AVBCW – Malvern

Introduction

Contrary to the national tabloids’ assertion that Madresfield is close to Worcester, the inhabitants of Malvern regularly point out that Madresfield is closer to Malvern. This is also borne out with the unusually large Royalist military presence in the town. The security of the town, and the Malvern Hills that loom over the area is paramount to the security of the King and the Royal court of King Edward VII that has relocated to Madresfield (NB: In WW2, there really were plans for the Royal family to relocate there).

The Malvern Hills are also a conduit for arms being smuggled to Socialist and Anglican league groups throughout the three counties (Herefordshire, Worcestershire and Gloucestershire).
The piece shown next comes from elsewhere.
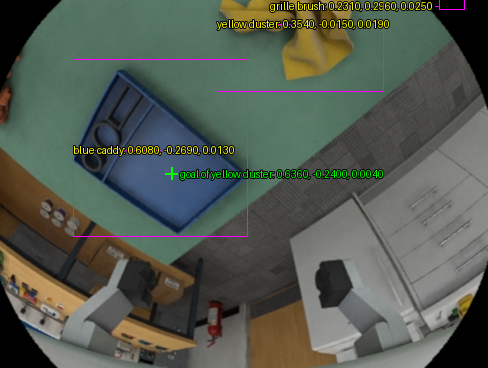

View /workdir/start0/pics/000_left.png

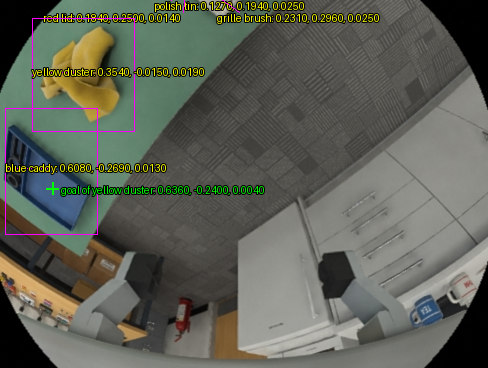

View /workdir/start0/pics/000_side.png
The security of the outlying market towns such as Ledbury and Bromyard are also affected by the security of Malvern. As a result the Royalist Army and BUF are increasingly setting up road blocks and garrisons in the area. The locals are also active via the Malvern Hills Conservators (MHC), in securing the area without the unwanted help of urban oiks.

As well as the British Royal family’s presence, in 1938, the exiled Ethiopian Imperial family are resident in the town, with the Emperor Hailie Selasie staying in The Abbey Hotel in the centre of the town, and his daughters attending school at Clarendon private school in the town.

Malvern

The Malvern Hills run North-South for about 10 miles and rise sharply out of the flat Severn valley (aka Vale of Evesham), with the Worcester and Hereford Beacons the highest points having commanding views over the neighbouring counties. The Hereford Beacon (aka British Camp) is also an ancient hill fort with earth rings and a Norman motte and bailey on the very top. Just to the south is Midsummer hill, which was also an ancient hillfort but is now extensively wooded. There are two principle ways over the hills: The Wyche Cutting to the south of the Worcester Beacon; and via the pass at British Camp. There is a large water reservoir at British Camp that serves the town, and to the south of that is the Hollybush road that crosses the southern extremity of the hills. To the west of British Camp is the Eastnor Estate. West of the hills, is Herefordshire which inspired Tolkein’s description of The Shire in Lord Of The Rings – rolling hills with small valleys and small streams.

The town of Malvern itself, is made up of several urban areas separated by small open commons (grassland, and small woods) and are: Great Malvern (the centre); Malvern Wells and Little Malvern to the south; Malvern Link; North Malvern; and West Malvern. Madresfield, Guarlford and several other villages are further out but directly linked to Malvern. Each area of Malvern has its own shops and character. Malvern Link is more industrialised, whereas Great Malvern has many private schools, hotels and larger shops. There are train stations at Malvern Link, Great Malvern and Malvern Wells.

Malvern Link is the home to the Morgan Car company, which has now turned its hand to manufacturing Armoured Cars – hand tooled of course for the discerning military customer.

The quarries on the hills have a substantial number of workmen that have mostly not exhibited sympathy publicly for socialism, but undoubtedly there is a fifth column of agitators waiting for the right moment.

The public schools are bastions of Royalist sentiment, and the few Anglicans have long since been ousted. The cadets practice regularly on the school fields with their air-rifles, and the senior boys also have Lee-Enfields and live ammunition. The school masters are in close contact with the Malvern Hills Conservators and Royalist officers.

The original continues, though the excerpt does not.